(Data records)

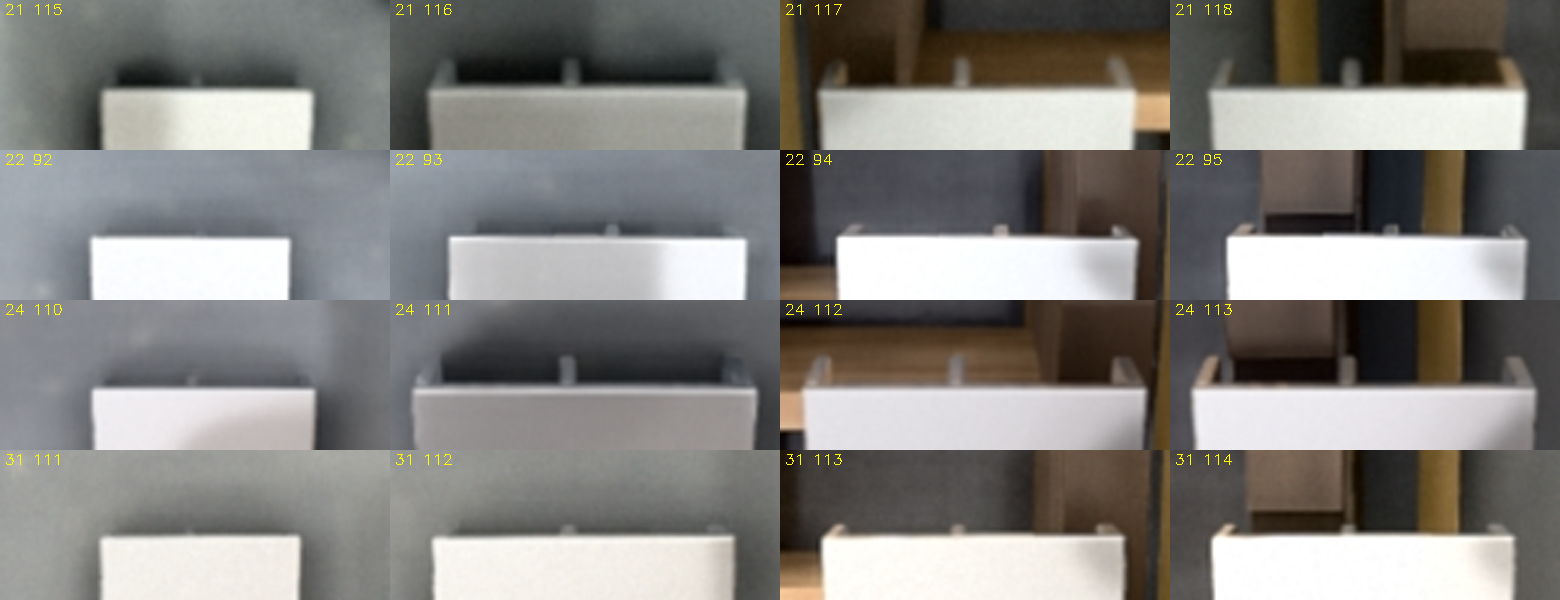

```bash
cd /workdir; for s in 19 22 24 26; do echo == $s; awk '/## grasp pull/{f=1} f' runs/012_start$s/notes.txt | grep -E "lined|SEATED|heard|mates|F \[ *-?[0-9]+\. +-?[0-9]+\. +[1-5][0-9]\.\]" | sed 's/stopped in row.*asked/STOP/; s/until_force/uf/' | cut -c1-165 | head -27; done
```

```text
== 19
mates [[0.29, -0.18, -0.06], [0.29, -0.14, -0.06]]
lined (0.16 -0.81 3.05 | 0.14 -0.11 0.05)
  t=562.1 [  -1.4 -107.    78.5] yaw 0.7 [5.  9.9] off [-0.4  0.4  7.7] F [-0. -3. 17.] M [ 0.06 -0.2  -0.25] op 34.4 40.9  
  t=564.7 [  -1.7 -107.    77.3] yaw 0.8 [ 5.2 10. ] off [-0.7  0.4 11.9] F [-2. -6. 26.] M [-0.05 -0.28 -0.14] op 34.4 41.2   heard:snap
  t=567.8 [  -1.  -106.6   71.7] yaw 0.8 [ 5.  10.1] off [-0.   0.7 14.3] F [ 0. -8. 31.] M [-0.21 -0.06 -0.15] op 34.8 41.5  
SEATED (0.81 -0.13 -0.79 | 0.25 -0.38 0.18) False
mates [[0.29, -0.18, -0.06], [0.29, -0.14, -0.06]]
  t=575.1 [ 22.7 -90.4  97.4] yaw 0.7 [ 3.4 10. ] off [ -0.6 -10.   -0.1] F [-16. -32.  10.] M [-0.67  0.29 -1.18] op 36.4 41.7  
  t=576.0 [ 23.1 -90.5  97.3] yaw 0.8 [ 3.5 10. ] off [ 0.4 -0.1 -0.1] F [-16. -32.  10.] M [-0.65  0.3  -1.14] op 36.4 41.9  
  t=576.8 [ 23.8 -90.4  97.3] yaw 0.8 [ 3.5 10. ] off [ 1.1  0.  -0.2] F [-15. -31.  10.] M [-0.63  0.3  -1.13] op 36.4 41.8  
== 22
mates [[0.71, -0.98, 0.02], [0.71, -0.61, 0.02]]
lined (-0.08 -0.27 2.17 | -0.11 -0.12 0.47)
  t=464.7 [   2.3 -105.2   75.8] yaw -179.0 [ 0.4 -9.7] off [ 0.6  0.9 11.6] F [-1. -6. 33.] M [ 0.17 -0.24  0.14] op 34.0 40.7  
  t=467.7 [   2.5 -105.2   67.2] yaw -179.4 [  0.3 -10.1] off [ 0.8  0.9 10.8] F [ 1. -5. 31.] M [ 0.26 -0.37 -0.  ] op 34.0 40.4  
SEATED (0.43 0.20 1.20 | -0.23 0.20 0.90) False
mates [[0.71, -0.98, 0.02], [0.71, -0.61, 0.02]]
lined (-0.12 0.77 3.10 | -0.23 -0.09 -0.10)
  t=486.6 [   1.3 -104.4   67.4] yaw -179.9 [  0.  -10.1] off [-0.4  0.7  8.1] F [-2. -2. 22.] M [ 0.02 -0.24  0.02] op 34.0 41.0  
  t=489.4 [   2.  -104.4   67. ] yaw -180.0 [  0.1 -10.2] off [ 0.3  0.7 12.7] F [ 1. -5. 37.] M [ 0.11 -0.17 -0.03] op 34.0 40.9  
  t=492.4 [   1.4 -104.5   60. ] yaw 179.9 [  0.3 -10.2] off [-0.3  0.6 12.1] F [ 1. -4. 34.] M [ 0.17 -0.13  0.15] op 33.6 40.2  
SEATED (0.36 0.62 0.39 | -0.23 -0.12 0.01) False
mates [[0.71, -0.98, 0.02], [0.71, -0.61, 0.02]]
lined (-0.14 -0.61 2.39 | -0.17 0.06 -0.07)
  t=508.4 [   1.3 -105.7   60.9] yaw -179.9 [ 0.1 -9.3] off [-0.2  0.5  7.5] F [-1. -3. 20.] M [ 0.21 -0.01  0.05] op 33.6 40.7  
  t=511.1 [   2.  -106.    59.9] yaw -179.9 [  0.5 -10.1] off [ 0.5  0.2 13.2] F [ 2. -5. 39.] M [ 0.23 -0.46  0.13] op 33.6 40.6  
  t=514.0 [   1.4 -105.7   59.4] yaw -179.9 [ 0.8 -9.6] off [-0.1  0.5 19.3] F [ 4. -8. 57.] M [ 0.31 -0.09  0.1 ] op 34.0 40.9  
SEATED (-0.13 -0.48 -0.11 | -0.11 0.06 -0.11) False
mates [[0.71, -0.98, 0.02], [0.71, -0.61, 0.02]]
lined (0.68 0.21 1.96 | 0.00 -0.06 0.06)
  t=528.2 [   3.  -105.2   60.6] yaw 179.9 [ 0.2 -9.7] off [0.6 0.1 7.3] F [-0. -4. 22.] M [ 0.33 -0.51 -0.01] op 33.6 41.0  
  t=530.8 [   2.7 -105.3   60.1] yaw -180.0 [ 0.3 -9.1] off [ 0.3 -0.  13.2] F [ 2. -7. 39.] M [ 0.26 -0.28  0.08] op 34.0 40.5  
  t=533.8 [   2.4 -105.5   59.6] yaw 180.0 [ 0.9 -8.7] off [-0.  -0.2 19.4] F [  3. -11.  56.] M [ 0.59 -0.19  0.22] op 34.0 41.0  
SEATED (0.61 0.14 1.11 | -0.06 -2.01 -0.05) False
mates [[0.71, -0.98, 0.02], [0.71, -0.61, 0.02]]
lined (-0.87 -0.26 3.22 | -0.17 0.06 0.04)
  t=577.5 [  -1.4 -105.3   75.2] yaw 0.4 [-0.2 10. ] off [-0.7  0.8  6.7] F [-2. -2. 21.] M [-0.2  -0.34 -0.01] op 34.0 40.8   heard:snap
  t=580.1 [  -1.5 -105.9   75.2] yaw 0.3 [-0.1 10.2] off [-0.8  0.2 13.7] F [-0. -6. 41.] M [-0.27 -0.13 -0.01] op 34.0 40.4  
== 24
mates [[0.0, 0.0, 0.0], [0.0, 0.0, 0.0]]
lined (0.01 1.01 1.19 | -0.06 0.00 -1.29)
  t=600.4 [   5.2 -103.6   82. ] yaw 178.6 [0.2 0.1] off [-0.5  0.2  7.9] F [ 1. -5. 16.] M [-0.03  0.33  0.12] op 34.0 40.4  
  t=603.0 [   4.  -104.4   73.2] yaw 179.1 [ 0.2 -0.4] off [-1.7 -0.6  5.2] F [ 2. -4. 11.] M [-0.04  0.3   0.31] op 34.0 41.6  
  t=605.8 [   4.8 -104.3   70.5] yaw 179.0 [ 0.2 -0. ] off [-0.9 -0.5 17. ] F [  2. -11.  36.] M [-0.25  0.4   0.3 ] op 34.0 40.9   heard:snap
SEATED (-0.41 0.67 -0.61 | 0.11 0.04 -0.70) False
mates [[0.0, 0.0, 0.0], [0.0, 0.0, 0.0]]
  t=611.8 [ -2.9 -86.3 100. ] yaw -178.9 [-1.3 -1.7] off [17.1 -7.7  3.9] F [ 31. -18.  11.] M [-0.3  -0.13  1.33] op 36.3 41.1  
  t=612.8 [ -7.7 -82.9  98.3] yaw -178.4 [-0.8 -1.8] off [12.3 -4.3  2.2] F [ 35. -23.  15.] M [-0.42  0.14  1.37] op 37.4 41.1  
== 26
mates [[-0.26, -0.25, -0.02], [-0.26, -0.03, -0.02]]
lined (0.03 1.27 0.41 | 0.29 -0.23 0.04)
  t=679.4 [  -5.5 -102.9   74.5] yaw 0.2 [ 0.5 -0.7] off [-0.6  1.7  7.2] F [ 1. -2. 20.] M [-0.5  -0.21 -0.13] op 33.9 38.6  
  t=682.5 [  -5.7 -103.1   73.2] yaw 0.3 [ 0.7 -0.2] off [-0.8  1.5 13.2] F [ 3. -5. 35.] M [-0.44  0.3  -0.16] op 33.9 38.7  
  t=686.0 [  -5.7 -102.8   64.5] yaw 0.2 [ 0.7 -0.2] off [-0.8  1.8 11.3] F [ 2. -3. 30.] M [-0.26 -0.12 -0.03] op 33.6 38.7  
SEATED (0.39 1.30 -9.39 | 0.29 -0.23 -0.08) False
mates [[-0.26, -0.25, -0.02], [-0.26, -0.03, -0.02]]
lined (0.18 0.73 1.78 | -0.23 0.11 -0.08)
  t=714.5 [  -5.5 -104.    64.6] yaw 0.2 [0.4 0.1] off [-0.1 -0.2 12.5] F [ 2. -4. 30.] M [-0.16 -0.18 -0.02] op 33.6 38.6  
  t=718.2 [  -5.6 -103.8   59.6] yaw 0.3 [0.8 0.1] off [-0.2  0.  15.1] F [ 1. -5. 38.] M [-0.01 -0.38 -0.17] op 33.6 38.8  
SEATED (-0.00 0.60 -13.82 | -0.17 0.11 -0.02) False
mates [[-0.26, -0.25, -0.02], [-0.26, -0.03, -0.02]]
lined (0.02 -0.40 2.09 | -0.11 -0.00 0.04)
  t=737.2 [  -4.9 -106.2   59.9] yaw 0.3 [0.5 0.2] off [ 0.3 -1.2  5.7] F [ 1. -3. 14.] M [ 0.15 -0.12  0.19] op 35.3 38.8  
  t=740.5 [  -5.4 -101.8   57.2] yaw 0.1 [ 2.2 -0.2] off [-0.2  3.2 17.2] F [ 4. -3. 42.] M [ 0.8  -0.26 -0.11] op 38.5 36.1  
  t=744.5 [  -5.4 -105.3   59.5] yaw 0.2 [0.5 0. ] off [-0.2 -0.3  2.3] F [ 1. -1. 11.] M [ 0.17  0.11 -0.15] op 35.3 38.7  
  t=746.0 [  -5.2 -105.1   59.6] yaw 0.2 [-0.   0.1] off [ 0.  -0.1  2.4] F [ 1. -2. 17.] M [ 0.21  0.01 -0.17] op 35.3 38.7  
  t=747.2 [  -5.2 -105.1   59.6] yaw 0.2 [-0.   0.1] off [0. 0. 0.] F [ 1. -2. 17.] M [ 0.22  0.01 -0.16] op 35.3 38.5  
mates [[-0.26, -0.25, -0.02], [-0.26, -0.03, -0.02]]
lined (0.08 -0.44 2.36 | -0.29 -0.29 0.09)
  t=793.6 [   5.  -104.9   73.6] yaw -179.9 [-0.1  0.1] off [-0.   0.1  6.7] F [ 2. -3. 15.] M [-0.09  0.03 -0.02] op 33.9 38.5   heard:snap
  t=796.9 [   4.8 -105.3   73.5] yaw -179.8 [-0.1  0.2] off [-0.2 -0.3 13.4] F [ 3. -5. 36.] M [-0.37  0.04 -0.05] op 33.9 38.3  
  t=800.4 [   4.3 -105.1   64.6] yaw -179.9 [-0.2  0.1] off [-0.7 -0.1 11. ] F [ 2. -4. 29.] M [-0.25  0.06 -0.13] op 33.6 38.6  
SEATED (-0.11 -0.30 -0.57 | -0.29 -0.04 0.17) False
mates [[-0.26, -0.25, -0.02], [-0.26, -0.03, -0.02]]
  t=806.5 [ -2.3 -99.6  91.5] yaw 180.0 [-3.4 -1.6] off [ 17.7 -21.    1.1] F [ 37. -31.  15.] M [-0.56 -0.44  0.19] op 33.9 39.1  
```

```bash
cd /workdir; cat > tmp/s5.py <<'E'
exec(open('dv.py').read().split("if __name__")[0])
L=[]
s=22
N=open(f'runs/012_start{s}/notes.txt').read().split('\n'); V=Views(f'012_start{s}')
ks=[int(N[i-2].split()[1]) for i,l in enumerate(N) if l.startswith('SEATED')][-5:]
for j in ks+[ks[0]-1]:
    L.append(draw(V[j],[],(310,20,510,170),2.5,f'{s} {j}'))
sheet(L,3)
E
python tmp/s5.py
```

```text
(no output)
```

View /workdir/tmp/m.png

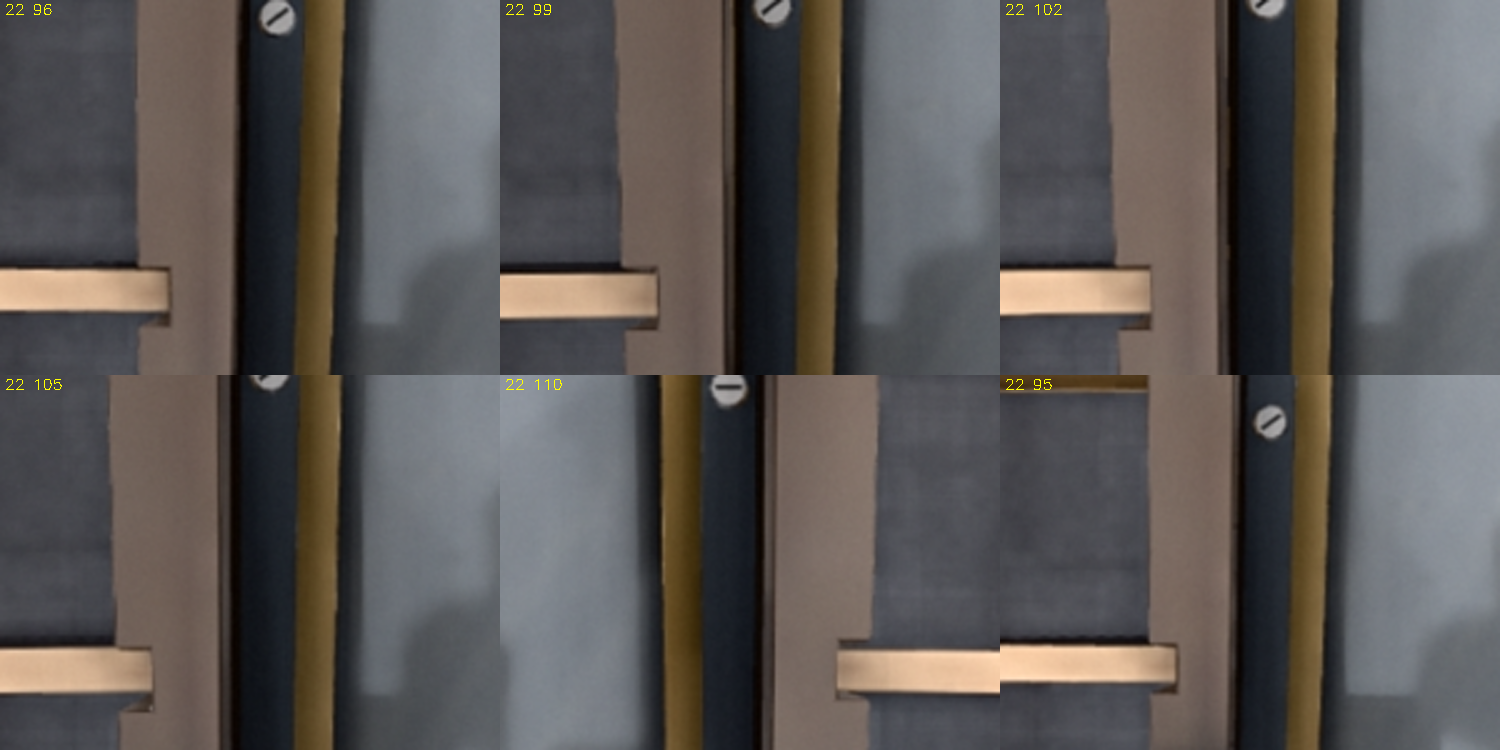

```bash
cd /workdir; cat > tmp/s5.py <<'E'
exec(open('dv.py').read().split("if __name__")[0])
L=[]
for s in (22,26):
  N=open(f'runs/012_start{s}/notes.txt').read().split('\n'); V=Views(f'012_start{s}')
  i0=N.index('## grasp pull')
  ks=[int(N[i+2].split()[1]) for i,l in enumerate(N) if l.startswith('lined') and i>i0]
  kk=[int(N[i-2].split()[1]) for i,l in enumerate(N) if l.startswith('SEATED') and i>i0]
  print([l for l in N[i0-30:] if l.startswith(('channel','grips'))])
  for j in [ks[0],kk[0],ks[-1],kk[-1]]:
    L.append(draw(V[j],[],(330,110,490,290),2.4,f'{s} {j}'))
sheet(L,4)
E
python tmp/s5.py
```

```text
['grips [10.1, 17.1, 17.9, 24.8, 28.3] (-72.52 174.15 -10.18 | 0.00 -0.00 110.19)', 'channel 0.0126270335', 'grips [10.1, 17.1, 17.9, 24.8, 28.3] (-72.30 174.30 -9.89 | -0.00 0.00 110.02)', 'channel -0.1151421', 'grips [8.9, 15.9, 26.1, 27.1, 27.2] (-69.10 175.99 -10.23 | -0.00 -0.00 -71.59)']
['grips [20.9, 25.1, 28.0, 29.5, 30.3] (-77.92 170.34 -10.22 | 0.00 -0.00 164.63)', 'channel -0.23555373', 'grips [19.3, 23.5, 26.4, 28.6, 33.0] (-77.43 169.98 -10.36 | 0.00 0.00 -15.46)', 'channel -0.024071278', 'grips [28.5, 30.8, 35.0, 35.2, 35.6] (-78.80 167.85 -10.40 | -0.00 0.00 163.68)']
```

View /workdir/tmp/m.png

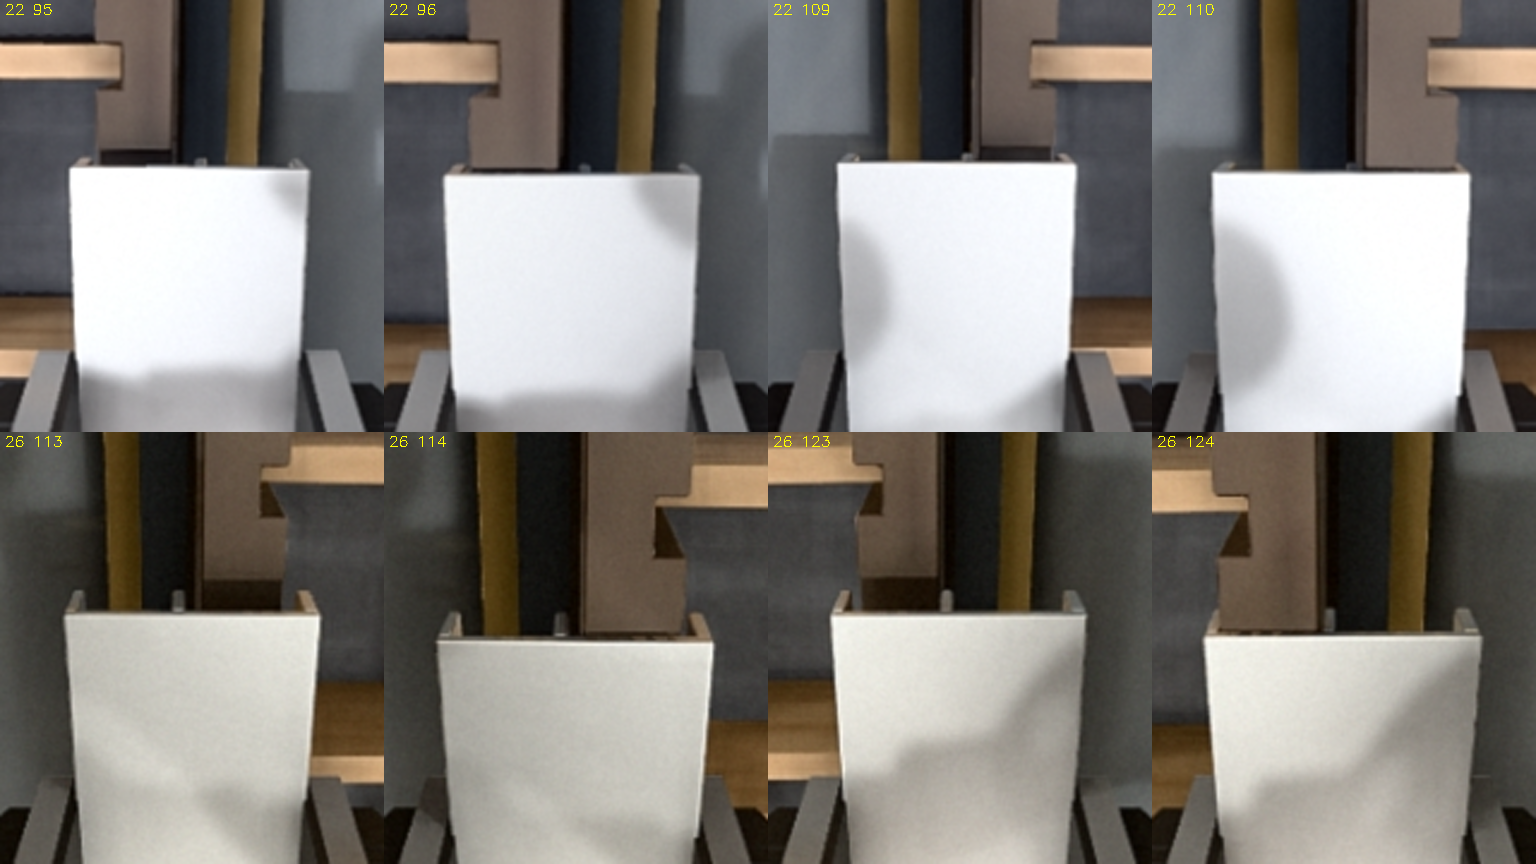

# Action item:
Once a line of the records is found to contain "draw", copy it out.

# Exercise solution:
    L.append(draw(V[j],[],(310,20,510,170),2.5,f'{s} {j}'))
    L.append(draw(V[j],[],(330,110,490,290),2.4,f'{s} {j}'))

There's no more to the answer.